COMMISSIONER OF INTERNAL REVENUE.



Petition for Review from United States Board of Tax Appeals.

Author: Maris

Before MARIS, CLARK, and BIDDLE, Circuit Judges.

MARIS, Circuit Judge.

The petitioners, executors of the estate of C. C. Burdan, seek a review of the decision of the Board of Tax Appeals determining a deficiency in the decedent's income tax for the year 1933 in the amount of $10,869.74. They assign as error the ruling of the Board that the taxpayer had not proved that he sustained a deductible loss in 1933 and the refusal of the Board to direct a rehearing to permit the petitioners to present newly discovered evidence. The following is a summary of the facts:

C. C. Burdan, the taxpayer, was a director and vice-president of the United States Dairy Products Corporation, hereinafter referred to as Products Corporation. He was also a director and officer of the Dairy Operators Co., hereinafter referred to as Operators Co. That company was a subsidiary of Products Corporation and was engaged in marketing its stock. The taxpayer and his wife were the owners of 10,000 shares of class A common stock of Products Corporation, 3,200 of which the taxpayer had acquired in 1932 at a cost of $118,400. He loaned the 10,000 shares to Operators Co. to be used by that company for collateral purposes and to be returned in kind when the loans were repaid.

In July 1932 Operators Co. was subjected to what was termed a reorganization but was in reality a dissolution. Under the plan carried out Products Corporation acquired its assets and, with limitations, assumed its obligations. The liabilities consisted of $850,000 owing bankers and brokers.
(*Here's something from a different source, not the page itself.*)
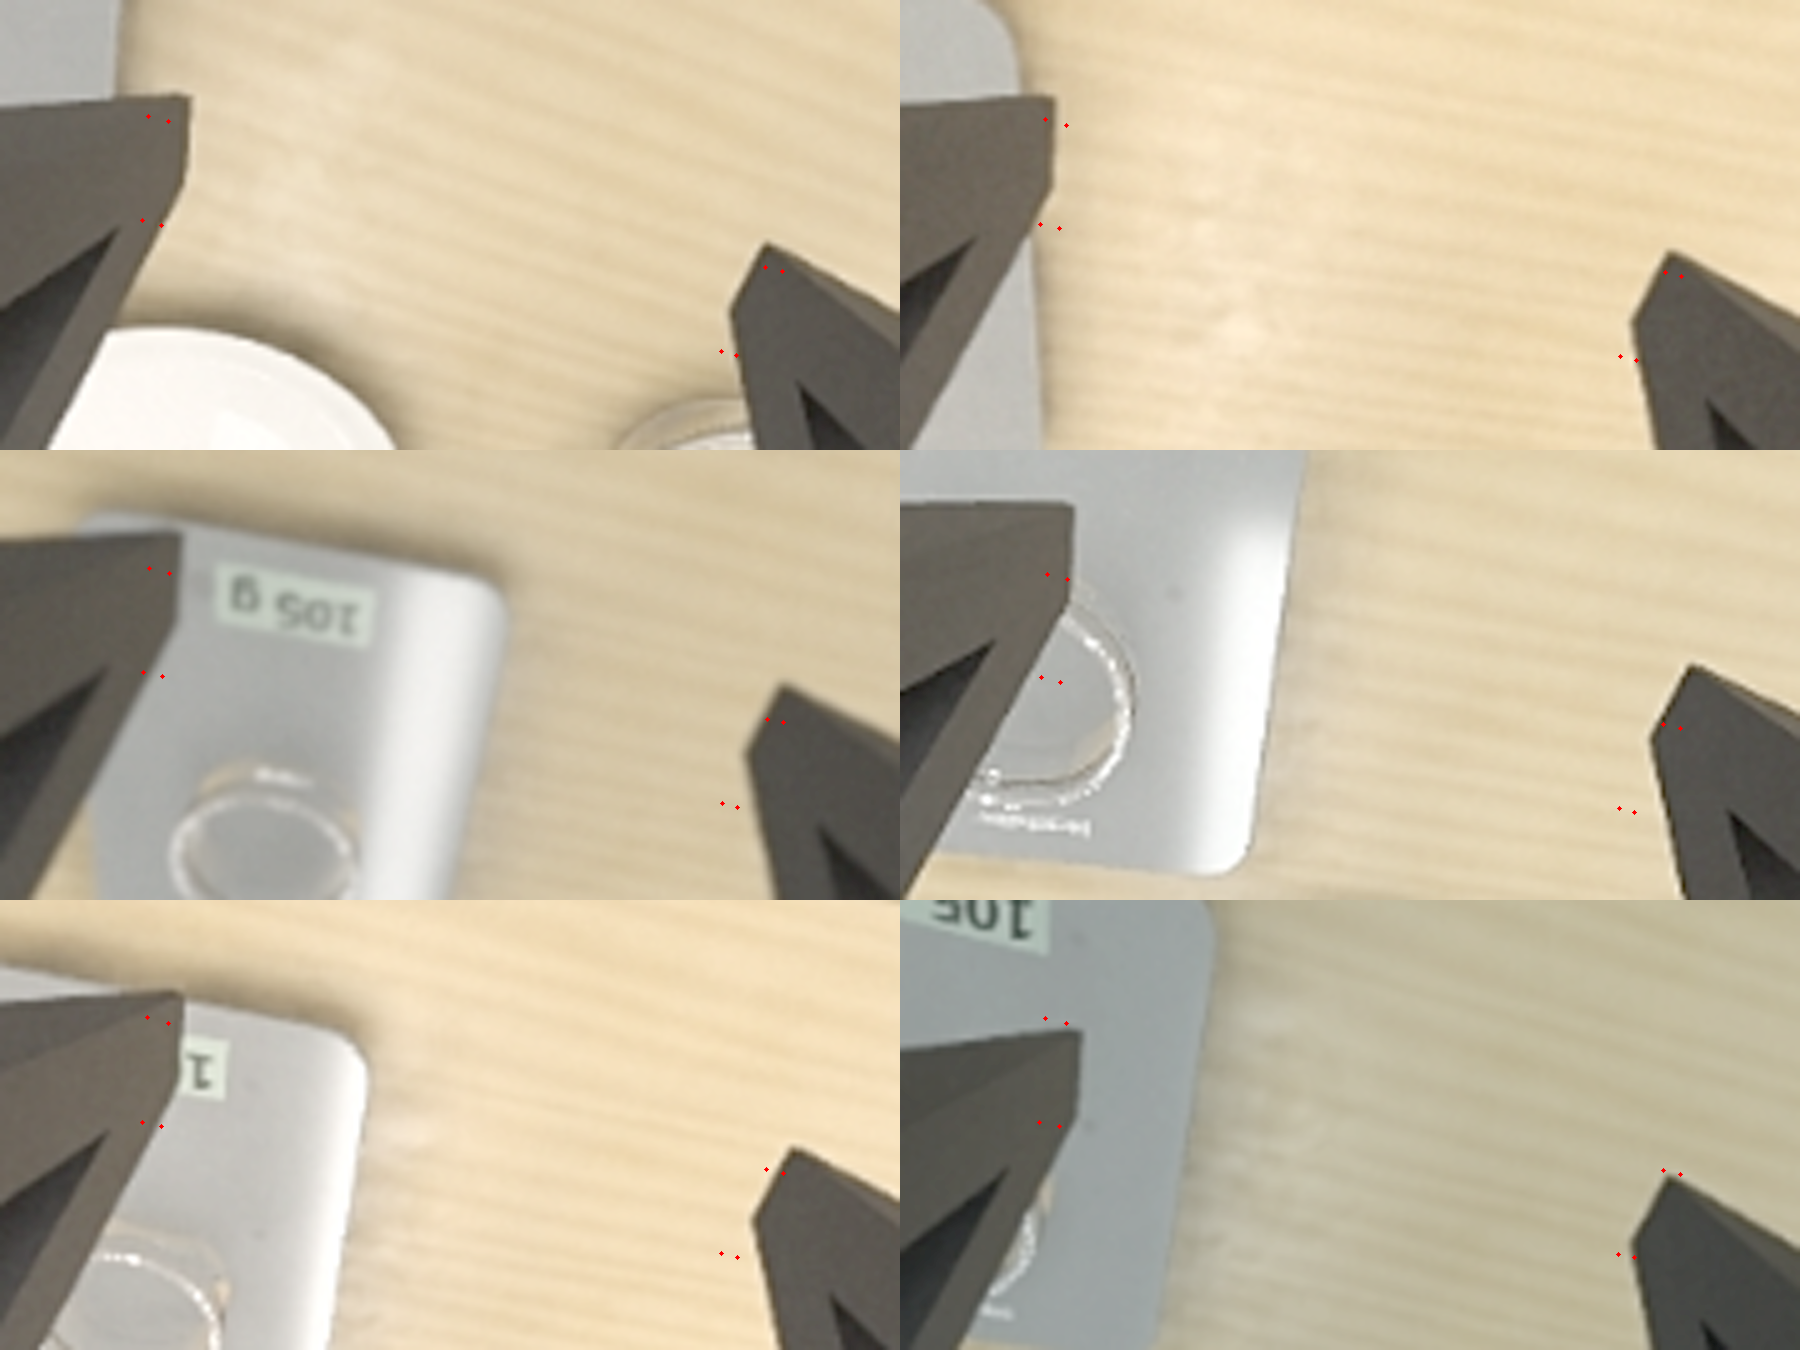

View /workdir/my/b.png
This indebtedness was reduced by the application of $300,000 in cash loaned to Products Corporation by the taxpayer for that purpose. The assets were unpaid subscriptions by customers and employees of Products Corporation and its subsidiaries to the capital stock and gold notes of Operators Co., which under the plan were converted into subscriptions to the stock of Products Corporation. As the subscriptions were paid the moneys received were to be applied to the repayment of the above mentioned loans. The pledged shares of stock were to be returned to the taxpayer in kind but only if the loans were repaid within three years from the proceeds of the stock subscriptions.

On December 31, 1933, there was still owing approximately $97,000 to bankers and brokers and $300,000 to the taxpayer. Approximately $719,000 of subscriptions remained unpaid. The shares of stock for which the subscribers were obligated to pay $100 had a value of only $10. The balance sheets included in the reports to the stockholders of Products Corporation show it to have been solvent at the end of 1932 and 1933.It operated at a small profit in 1932 and at a net loss of $602,000 in 1933; in that year it paid interest on its notes but no dividends on its common stock, made no provision for the annual sinking fund of $75,000, and defaulted its guarantee obligation for the payment of dividends upon certain stocks of its subsidiaries. Products Corporation Class A common stock was traded in on the exchange in 1933 but the trading was inactive and the value was speculative.

The taxpayer was familiar with the financial difficulties confronting Products Corporation and with the possibility that Products Corporation might take advantage of the proposed reorganization provisions of the Bankruptcy Act if enacted. In 1934 Products Corporation did file a petition for reorganization under Sec. 77B, 11 U.S.C.A. § 207; and in 1935 a plan of reorganization was approved. Under this plan the obligation to return the 10,000 shares was completely wiped out. The taxpayer claimed the right to deduct from his 1933 gross income the cost of 3,200 of these shares. This deduction was disallowed and the Commissioner assessed the deficiency here involved.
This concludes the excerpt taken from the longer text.